The benches are an example of a promising approach to provide adolescents across Africa with wider access to mental health services. To compensate for shortages of trained specialists, several pilot projects are training non-specialist peers to provide guided interventions for mental health issues like depression and substance use. 

Nyamayaro and other experts working in African countries described the projects in a Think Global event on Feb. 20 at the Duke Global Health Institute. The event was organized and co-sponsored by the Duke Center for Global Mental Health, which was launched this month to advance global mental health research and training. 

Fifteen percent of adolescents across the globe have a mental health disorder, according to a 2021 report from the World Health Organization. But the number of providers with specialized training in mental health falls well short of that demand. In some African countries, there is not even one trained specialist for every million residents, noted Eve Puffer, Ph.D., director of the new center.  

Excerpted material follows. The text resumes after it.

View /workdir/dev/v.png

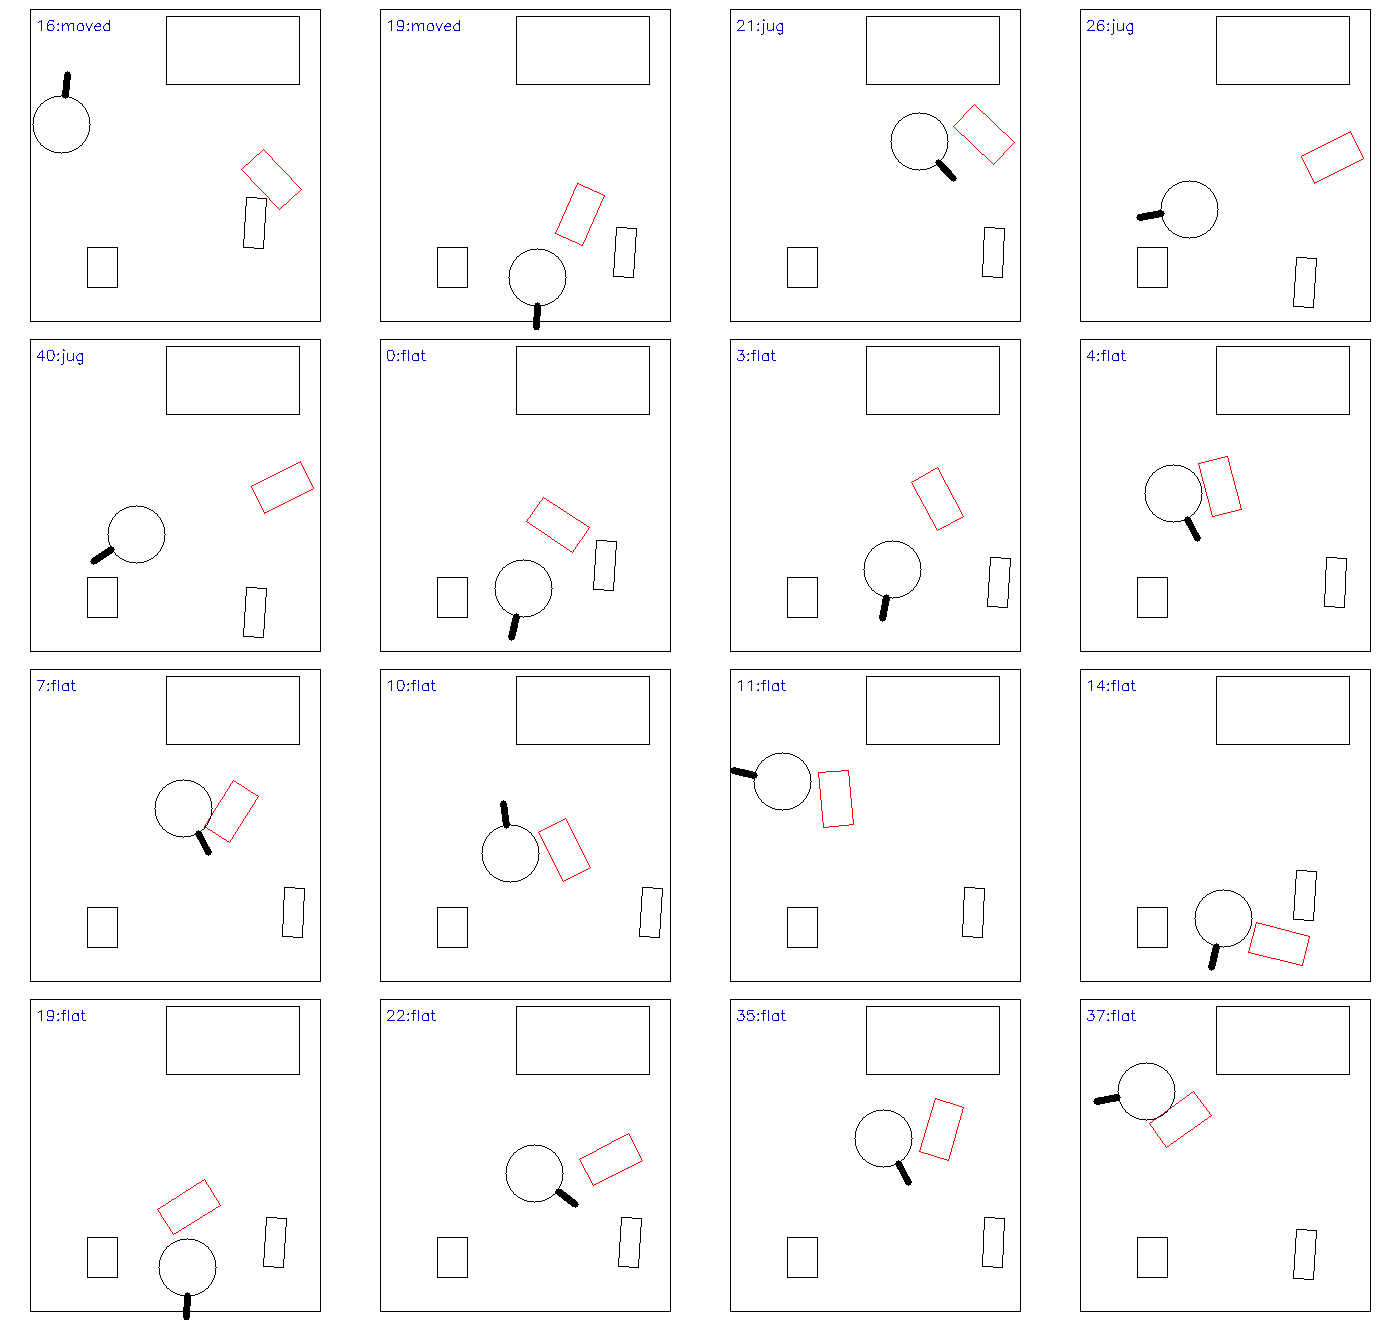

“We have an enormous unmet need and disparities between those that have access to care and those who don’t,” said Puffer, a DGHI associate professor who served as the event moderator. “Closing this treatment gap is an enormous job. One of the essential pieces to this is creative solutions to deliver and sustain programs at scale.” 

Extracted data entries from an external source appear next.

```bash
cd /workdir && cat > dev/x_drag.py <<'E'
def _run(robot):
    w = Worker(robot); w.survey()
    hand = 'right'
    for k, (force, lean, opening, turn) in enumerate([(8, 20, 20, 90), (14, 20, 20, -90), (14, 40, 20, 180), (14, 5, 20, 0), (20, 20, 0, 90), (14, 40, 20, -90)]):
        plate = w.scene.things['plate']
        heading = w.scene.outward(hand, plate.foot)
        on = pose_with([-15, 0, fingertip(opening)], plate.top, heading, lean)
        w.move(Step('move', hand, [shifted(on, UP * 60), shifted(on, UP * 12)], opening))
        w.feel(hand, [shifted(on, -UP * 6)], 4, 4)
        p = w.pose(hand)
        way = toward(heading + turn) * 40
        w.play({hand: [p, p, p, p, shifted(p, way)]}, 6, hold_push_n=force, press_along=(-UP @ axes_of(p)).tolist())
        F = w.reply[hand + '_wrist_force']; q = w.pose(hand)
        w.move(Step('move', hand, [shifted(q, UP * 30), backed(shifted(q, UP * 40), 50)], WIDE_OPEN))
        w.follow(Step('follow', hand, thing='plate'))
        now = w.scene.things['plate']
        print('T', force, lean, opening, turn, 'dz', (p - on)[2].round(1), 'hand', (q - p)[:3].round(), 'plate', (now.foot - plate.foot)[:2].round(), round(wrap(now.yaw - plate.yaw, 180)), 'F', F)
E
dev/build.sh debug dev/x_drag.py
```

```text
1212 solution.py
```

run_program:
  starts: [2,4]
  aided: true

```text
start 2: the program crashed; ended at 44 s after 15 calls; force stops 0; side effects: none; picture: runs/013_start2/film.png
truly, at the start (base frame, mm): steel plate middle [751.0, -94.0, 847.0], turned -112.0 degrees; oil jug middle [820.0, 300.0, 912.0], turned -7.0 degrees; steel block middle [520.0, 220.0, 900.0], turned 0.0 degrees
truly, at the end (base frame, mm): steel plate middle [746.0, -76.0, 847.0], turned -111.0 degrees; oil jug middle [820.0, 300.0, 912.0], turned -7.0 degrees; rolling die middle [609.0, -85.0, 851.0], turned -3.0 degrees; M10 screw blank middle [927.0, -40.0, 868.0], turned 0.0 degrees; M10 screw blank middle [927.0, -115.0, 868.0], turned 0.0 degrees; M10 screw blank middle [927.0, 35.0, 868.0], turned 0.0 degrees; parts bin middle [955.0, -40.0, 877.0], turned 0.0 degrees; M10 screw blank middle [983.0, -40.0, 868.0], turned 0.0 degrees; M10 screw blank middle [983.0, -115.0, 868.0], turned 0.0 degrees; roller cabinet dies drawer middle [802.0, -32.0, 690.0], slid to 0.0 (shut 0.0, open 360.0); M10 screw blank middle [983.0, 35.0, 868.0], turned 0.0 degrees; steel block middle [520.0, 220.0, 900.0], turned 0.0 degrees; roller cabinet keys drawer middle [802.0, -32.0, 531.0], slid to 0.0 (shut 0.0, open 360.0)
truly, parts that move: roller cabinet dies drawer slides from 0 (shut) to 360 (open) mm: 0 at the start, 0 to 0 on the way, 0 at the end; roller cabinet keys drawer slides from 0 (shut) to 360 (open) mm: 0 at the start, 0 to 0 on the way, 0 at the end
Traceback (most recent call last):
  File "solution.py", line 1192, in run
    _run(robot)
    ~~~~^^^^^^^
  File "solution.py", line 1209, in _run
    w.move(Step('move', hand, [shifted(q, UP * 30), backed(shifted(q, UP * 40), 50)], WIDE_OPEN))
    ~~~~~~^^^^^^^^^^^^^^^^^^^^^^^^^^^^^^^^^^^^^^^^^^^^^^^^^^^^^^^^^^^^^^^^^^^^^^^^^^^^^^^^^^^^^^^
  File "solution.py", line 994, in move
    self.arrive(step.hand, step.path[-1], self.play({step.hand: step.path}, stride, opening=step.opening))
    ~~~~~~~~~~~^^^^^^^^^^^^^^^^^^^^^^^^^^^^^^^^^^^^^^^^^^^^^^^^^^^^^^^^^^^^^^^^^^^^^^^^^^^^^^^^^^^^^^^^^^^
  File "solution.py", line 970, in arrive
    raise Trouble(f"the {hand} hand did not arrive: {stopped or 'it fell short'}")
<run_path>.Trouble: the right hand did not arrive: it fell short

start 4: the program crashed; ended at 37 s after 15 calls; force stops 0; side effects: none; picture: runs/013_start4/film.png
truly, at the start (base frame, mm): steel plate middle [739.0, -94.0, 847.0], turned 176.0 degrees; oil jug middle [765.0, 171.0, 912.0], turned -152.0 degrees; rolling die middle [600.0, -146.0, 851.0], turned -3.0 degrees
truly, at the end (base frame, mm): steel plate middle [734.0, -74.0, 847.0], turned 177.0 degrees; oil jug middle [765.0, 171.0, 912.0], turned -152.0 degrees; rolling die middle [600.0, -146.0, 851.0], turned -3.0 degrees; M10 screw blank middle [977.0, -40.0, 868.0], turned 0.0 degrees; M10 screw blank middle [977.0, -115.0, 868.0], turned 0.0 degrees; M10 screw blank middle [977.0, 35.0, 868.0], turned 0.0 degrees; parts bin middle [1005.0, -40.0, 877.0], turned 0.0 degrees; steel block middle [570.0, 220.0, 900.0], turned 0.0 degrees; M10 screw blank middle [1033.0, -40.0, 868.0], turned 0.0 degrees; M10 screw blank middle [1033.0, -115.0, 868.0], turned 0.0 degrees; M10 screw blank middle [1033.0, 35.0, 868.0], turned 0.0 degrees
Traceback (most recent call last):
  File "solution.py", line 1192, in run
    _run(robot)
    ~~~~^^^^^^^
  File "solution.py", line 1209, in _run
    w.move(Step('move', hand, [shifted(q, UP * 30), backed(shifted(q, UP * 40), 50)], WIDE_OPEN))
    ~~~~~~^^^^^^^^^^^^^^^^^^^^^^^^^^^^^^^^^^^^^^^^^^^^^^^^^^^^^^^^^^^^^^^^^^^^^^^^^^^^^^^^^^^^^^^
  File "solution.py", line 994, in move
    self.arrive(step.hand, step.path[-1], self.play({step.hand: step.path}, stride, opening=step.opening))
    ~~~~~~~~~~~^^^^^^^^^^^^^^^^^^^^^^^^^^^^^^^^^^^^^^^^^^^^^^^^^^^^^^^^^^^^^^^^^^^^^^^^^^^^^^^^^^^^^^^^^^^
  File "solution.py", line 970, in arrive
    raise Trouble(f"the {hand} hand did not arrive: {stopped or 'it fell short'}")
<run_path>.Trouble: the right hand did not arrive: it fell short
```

Closing this treatment gap is an enormous job. One of the essential pieces to this is creative solutions to deliver and sustain programs at scale.

Eve Puffer, Ph.D. — Director, Duke Center for Global Mental Health

During the discussion, the panelists noted the link between mental health and other health issues, such as the stigma faced by adolescents living with HIV. Dorothy Dow, M.D., an associate professor of pediatric infectious diseases with Duke and DGHI, saw this when she went to Tanzania in 2011 to lead research on the health of adolescents with HIV.   Dow shared the story of one young woman she met who felt her HIV status denied her the chance to marry, have a family and be happy.

Dow said patients felt that “if things aren’t possible, why would you take your medicine? We set out to address this depression and loss of hope. If we can improve mental health, we can improve adherence and [other] outcomes.” 

Dow co-developed Sauti ya Vijna (The Voice of Youth), a program where peer mentors living with HIV lead sessions to improve life and coping skills. Participants learned how to live with their diagnosis and accept it. As a result, they adhered more to antiretroviral treatment. The interest from peer leaders has been so strong, Dow noted, that many want to keep serving even when they age out of the program. 

Florence Jaguga, MBChB, has seen similar interest at Moi Teaching and Referral Hospital in Eldoret, Kenya, where she leads the Alcohol and Drug Abuse Rehabilitation Services Department. Adolescent peer leaders in the program aid young patients in counseling, helping them navigate substance abuse harms and relationship problems. 

“Peers like talking to their peers because they understand them better,” said Jaguga, noting that 44 percent of youth in the country experience mental health problems. “Overtime, we hope to develop a curriculum with detailed training that can make this more structured.”

Near the end of the discussion, Puffer asked the panel to identify the top priorities in adolescent mental health, noting the high rates of suicide among adolescents. Dow suggested partnering with schools as a way to find more students who need care. Jaguga said healthcare systems need to provide resources specifically for teenagers because “their needs are unique.”

All agreed that promising peer-led programs need more resources and cooperation from all levels of government to grow in scale and impact.  

“For scale up, you have to work with people,” Jaguga said. “It’s a slow process, but it’s needed. You have to bring everyone to the table. I found overtime, you can’t work as an island. You have to think about collaboration from the beginning.”